The China Syndrome: The Coming Global Financial Meltdown

All the phantom wealth piled up in China’s boost phase is now melting down, and the China Syndrome will trigger a meltdown in global phantom assets.

The 1979 film The China Syndrome took its name from the darkly humorous notion that a nuclear reactor meltdown in the U.S. would burn straight through the Earth to China. (wikipedia: The China Syndrome)

In today’s world, the financial meltdown in China has burned straight through the global financial system to the U.S. financial markets. The mainstream financial media is delighted to promote the many links between the U.S. and Chinese economies when the two economies are feeding each other’s expansion in a tightly coupled virtuous cycle.

But once China’s slowdown starts impacting the American economy, the mainstream financial media trundles out the usual pundit suspects to declare that the U.S. and Chinese economies are decoupled, so a meltdown in China will have little impact on America–and vice versa.
The rationalizations for this decoupling are many–and specious. Exports are actually only 10% of China’s economy, we’re assured, so any slowdown in China will be modest and of little relevance to the U.S. economy.

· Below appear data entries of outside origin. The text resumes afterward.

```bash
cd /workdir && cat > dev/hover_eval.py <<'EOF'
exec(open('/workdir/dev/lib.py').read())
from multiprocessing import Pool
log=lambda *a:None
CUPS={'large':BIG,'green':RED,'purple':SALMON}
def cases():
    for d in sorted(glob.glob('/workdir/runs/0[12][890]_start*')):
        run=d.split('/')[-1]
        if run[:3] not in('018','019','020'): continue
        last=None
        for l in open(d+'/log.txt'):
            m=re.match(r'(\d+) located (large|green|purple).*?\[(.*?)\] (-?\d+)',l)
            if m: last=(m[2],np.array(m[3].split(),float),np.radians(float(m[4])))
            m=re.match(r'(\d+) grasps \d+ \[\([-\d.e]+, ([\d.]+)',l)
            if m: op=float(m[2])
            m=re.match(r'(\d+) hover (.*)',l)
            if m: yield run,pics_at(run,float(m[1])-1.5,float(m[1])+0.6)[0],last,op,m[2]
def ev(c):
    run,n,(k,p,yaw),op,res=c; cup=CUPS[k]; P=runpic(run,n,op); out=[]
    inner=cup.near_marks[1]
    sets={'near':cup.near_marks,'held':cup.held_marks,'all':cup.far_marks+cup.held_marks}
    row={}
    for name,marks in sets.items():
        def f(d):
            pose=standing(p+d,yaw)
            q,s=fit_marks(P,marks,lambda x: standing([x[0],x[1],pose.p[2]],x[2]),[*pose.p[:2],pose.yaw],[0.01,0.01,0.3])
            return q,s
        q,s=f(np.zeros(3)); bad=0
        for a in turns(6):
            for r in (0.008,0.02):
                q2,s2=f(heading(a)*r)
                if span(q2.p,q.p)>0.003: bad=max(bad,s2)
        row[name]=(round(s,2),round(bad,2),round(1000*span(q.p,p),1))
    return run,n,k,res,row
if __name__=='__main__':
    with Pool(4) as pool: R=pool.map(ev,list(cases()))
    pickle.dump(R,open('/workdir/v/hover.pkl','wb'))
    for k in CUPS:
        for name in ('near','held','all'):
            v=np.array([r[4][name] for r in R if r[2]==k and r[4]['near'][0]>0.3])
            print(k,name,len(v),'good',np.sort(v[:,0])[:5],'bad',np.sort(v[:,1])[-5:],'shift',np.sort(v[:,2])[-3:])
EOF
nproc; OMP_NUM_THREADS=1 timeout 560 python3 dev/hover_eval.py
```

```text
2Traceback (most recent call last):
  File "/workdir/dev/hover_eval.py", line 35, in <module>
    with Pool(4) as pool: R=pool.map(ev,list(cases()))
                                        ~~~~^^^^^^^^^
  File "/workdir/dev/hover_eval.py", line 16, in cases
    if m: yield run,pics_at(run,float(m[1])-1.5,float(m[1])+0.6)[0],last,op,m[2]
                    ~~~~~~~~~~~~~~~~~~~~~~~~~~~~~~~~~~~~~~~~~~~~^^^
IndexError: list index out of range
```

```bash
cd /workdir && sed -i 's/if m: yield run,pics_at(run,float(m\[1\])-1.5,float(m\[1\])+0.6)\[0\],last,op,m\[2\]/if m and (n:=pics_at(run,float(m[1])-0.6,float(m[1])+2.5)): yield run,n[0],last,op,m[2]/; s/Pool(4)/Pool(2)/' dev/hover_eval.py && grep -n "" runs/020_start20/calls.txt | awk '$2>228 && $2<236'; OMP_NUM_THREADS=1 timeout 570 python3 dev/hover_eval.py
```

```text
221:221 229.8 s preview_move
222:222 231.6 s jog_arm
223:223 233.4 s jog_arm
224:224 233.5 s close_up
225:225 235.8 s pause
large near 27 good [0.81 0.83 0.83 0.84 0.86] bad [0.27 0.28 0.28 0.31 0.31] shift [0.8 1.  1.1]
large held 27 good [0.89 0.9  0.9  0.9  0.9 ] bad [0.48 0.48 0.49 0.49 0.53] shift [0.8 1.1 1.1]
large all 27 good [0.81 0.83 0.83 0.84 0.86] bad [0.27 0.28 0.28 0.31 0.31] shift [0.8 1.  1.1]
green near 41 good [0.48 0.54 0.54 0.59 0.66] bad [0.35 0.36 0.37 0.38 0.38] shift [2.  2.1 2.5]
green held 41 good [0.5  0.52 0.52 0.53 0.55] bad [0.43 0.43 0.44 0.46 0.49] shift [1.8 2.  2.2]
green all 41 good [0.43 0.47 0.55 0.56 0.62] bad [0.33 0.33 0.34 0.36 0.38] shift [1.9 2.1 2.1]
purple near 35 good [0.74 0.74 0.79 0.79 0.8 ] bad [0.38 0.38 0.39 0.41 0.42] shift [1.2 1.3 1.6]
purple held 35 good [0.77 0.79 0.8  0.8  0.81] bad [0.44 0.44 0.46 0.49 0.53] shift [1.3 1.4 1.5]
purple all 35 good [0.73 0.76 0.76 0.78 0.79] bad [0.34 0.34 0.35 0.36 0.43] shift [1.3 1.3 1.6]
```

Various experts also assure us that China’s vast stash of foreign reserves and U.S. Treasuries will enable it to quickly smooth over any spot of bother in its currency (RMB/yuan) resulting from capital flight out of China.

None of these rationalizations change the fact that China is integral to the global financial markets, and so its slowdown and capital flight are toppling carry trade and other risk-off financial dominoes.

China is tightly coupled to the U.S. and global economies via capital flows and supply/demand. It’s important to understand that demand drives profits on the margins: of ten sales, the first nine sales just cover production and overhead costs; only the last sale generates substantial profits.